Spotify lawyers up against Apple for rejecting its updated iOS app

30.06.2016
The music streaming war is heating up.

Spotify claims that Apple is blocking competition after the App Store rejected an updated version of its iOS app. According to a letter Spotify sent to Apple’s legal team on June 26, Apple’s rejection stems from an anti-competitive practice to boost Apple Music. The letter was sent to some members of Congress this week and was originally reported by Recode.

“We cannot stand by as Apple uses the App Store approval process as a weapon to harm competitors,” wrote Spotify general counsel Horacio Gutierrez to Apple general counsel Bruce Sewell. Apple claimed that the new Spotify app was rejected because it violated “business model rules.”

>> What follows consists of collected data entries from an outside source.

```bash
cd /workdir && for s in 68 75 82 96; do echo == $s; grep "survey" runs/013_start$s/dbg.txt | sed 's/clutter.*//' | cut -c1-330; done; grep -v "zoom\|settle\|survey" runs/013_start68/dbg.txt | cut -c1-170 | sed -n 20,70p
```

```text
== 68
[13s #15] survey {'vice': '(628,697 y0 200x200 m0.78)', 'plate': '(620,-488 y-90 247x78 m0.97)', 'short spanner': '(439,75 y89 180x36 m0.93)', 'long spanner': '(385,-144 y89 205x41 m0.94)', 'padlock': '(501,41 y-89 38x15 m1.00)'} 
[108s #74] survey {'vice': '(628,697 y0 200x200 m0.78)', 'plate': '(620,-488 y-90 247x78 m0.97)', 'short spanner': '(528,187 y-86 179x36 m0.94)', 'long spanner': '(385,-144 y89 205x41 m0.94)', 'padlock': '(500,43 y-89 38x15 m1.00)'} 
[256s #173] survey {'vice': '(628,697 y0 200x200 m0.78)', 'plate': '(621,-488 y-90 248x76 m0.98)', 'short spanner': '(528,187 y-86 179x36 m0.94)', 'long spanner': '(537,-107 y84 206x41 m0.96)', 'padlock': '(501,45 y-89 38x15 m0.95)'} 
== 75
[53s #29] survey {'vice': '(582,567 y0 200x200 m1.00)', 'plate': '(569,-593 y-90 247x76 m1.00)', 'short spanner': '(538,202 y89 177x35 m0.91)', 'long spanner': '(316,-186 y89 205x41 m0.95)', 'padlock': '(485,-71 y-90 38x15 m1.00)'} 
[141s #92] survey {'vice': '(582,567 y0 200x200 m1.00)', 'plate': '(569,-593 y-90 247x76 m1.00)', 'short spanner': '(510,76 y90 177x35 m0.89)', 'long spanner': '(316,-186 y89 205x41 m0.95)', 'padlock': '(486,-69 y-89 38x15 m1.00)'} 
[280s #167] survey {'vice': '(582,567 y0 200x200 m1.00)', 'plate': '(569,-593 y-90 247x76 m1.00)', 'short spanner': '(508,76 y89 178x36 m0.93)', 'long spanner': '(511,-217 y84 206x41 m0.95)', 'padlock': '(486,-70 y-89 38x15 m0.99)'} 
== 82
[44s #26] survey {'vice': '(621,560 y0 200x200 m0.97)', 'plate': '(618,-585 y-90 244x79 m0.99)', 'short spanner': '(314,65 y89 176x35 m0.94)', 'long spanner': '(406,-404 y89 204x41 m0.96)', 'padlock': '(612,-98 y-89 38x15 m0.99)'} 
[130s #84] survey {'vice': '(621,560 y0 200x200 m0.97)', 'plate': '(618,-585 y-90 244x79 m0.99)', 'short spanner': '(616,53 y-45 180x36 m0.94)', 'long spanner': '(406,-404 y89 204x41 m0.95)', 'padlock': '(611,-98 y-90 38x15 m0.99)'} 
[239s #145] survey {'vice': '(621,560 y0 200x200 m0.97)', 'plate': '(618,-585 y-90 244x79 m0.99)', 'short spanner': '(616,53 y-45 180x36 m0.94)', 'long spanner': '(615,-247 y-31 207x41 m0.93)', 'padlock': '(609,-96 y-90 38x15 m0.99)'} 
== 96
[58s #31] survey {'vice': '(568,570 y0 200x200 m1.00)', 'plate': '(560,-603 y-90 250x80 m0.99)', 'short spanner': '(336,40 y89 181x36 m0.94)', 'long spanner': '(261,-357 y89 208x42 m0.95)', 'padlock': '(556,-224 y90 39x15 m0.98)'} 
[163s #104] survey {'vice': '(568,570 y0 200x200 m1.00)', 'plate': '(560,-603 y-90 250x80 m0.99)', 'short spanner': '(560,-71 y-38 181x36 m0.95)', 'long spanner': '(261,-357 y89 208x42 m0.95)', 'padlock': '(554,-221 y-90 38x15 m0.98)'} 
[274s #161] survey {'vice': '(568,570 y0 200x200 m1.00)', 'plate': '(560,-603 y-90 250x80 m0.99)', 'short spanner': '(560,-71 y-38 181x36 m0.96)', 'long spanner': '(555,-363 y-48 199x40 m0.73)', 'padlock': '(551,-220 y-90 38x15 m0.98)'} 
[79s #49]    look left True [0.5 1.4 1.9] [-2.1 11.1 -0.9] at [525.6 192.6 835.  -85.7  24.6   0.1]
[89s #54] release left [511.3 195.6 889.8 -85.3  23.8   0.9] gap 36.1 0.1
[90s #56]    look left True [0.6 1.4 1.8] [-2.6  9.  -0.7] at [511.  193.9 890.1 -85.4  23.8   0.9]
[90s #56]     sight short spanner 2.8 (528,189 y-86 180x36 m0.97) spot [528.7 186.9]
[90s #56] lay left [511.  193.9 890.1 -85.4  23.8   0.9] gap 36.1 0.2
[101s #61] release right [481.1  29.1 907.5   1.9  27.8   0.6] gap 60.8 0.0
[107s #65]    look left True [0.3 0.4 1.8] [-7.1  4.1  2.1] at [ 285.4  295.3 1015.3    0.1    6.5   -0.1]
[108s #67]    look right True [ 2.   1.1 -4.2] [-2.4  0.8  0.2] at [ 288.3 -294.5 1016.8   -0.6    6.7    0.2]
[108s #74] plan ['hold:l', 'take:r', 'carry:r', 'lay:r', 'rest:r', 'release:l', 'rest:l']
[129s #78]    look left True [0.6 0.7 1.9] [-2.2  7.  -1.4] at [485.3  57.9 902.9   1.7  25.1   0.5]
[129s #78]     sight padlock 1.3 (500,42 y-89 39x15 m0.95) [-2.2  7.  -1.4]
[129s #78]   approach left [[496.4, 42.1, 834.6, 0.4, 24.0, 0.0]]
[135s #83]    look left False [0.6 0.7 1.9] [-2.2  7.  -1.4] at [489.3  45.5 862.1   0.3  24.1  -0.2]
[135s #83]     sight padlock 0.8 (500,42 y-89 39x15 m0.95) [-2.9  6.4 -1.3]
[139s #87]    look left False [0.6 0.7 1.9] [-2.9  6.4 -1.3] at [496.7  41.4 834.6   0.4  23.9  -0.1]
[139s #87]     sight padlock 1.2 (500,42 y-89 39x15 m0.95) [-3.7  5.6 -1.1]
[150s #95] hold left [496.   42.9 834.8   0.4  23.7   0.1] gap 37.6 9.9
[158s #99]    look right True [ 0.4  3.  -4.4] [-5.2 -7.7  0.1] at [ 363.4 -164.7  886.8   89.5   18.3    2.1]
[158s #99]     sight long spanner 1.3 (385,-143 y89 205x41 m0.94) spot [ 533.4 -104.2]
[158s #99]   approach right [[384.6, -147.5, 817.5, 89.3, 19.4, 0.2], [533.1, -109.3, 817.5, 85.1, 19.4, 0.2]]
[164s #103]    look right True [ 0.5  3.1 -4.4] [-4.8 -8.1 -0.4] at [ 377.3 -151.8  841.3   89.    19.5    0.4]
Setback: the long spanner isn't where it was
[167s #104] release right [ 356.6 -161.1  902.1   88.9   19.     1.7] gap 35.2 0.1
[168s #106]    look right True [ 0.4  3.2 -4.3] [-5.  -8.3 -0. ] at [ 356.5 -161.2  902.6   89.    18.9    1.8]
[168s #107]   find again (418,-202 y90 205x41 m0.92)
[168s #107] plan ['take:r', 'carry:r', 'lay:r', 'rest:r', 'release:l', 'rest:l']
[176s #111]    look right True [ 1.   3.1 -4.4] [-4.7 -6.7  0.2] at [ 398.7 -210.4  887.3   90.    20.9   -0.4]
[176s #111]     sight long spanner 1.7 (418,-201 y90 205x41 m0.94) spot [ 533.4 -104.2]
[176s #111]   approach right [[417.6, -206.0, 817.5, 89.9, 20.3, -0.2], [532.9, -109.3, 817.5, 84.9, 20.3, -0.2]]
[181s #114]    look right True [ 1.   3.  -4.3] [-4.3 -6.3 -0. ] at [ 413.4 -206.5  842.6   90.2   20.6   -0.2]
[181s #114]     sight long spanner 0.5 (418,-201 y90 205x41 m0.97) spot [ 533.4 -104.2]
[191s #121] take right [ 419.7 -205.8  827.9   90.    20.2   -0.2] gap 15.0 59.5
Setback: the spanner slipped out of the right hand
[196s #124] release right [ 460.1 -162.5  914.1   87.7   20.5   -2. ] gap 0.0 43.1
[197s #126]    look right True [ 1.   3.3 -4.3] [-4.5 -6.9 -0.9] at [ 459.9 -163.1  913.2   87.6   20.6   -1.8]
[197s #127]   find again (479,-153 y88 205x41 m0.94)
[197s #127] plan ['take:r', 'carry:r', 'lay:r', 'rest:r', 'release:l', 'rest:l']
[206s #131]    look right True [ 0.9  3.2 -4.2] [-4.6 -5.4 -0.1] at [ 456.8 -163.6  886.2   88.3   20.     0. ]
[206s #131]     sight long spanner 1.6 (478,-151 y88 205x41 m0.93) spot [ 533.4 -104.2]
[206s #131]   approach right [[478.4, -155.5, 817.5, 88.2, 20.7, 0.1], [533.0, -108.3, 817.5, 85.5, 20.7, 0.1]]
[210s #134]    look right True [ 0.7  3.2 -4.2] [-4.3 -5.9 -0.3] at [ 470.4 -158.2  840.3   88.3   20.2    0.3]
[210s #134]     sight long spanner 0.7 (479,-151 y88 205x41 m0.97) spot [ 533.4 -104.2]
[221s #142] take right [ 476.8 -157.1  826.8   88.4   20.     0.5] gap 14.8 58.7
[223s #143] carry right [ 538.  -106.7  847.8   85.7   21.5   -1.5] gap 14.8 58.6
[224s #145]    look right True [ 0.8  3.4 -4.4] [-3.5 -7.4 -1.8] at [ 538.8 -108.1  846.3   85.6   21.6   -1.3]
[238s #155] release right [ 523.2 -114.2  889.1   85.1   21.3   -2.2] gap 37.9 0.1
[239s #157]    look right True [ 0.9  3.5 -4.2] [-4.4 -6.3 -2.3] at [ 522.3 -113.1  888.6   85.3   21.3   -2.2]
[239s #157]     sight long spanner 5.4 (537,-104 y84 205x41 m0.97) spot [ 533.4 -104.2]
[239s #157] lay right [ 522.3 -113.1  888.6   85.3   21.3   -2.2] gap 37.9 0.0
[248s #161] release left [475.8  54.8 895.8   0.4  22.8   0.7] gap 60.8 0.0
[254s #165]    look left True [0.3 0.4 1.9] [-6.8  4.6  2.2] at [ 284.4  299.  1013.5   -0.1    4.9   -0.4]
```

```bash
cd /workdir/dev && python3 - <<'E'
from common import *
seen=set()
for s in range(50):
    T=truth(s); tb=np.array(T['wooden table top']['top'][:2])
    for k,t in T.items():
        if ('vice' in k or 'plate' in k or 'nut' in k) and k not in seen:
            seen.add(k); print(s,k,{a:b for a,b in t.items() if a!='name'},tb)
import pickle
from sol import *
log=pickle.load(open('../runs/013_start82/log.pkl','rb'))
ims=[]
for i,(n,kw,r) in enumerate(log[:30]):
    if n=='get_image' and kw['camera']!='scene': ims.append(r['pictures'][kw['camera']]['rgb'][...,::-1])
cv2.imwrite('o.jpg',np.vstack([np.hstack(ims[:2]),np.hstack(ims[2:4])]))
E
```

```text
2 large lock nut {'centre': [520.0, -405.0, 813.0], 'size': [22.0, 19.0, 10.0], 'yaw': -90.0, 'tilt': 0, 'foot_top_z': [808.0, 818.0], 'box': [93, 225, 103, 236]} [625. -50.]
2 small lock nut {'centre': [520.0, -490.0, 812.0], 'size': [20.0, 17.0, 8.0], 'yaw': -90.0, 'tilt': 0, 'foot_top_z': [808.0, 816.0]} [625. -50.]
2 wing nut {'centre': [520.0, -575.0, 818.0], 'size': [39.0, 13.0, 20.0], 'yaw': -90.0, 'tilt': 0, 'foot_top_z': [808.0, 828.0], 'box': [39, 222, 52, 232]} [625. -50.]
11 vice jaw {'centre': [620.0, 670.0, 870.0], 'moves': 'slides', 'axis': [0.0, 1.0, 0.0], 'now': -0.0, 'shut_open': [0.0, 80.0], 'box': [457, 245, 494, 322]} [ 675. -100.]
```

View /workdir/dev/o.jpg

According to App Store rules, Spotify must use Apple’s billing system if it wants to sell subscriptions in-app. However, Spotify has contested this system publicly before, and it seems the company is planning to use the latest rejection as legal ammunition against Apple.

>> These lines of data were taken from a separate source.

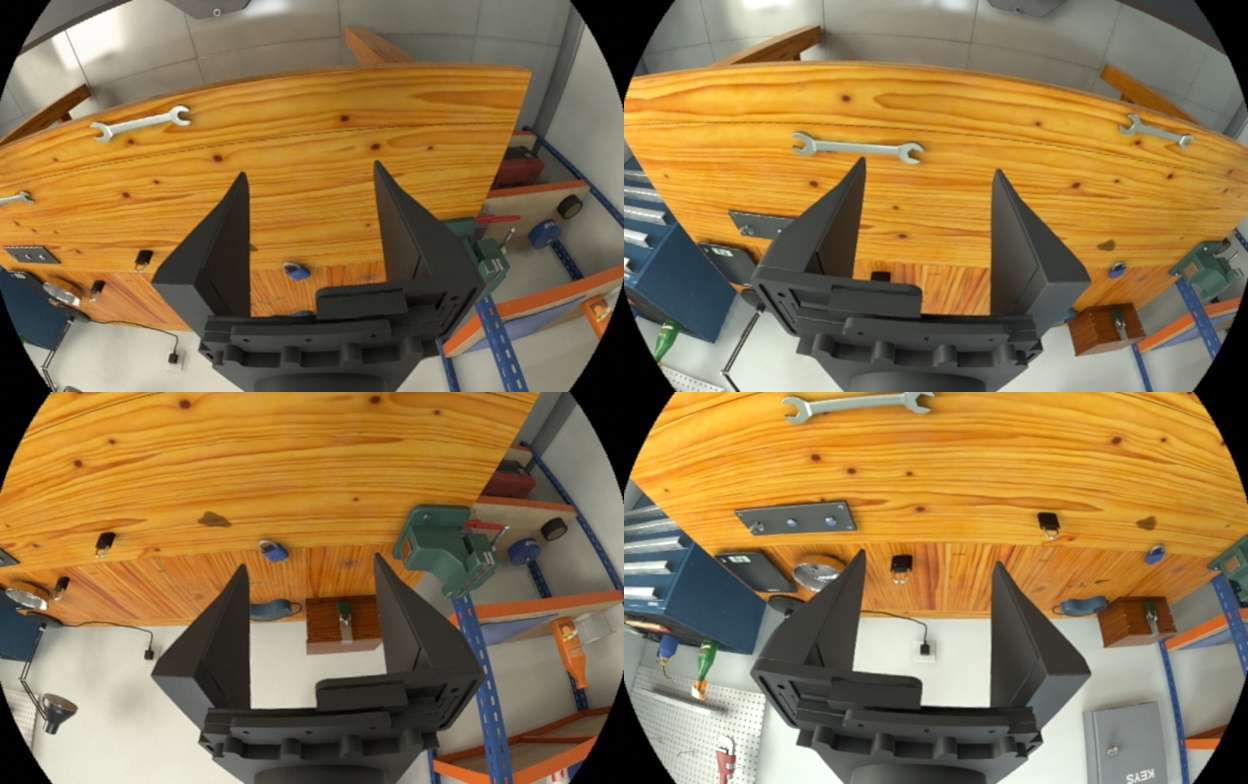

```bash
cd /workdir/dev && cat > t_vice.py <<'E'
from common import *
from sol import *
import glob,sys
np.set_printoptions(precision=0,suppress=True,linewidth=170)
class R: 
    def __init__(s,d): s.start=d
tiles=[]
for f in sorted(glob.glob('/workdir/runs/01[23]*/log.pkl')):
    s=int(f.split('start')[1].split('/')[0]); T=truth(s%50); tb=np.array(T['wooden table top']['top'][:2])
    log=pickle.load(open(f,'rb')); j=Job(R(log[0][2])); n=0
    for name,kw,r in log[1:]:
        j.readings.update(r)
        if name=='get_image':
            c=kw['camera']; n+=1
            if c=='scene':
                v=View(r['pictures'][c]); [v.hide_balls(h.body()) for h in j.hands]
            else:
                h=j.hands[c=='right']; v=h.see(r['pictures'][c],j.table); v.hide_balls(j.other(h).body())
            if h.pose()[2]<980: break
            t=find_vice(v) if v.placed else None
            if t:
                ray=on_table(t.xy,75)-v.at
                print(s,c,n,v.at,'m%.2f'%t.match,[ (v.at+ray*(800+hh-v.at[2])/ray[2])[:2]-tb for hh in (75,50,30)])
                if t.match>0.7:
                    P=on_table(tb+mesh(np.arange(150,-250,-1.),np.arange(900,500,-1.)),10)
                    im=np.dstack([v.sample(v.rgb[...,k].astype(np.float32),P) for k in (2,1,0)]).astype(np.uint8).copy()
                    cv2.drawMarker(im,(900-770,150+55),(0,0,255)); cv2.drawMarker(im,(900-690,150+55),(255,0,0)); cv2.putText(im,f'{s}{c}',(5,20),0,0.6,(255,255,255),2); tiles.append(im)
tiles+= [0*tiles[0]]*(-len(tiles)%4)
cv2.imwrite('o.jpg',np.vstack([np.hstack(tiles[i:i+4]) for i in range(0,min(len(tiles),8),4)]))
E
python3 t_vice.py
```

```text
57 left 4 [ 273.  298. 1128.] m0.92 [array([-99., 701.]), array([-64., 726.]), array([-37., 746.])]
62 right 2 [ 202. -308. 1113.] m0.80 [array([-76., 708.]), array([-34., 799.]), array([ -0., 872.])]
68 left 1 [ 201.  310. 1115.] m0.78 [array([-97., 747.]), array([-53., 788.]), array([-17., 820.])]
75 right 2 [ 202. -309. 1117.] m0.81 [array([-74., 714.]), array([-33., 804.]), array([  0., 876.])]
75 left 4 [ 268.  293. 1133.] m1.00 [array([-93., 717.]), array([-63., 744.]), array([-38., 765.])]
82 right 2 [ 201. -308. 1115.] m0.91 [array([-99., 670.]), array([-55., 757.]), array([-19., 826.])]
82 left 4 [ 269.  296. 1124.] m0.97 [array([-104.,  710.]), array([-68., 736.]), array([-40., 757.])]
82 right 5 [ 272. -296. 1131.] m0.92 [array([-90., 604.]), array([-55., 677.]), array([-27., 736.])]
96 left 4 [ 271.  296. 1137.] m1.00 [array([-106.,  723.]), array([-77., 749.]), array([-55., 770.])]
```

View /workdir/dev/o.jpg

The story behind the story: Over the last year, Spotify has criticized Apple’s App Store practices that seem to punish third-party music subscription apps in favor of the native Apple Music. Apple does not allow app-makers to use an alternate billing system for in-app subscriptions, and the company charges a 30 percent fee, otherwise known as an “Apple Tax.”

Because Apple discourages alternate subscription options outside its in-app billing system and apps must go through the App Store to be distributed onto iPhones, Spotify claims Apple’s practices are anti-competitive. And some members of Congress agree. This week, Senator Elizabeth Warren said that “Apple has long used its control of iOS to squash competition in music.”

Spotify has fought back against the Apple Tax by encouraging users to subscribe via the website, not the app. Previously, Spotify subscribers who subscribe via the iOS app are charged $13 a month for the service to account for Apple’s cut. Otherwise a Spotify subscription is $10 a month, the same as Apple Music.

Spotify has since turned-off in-app subscriptions.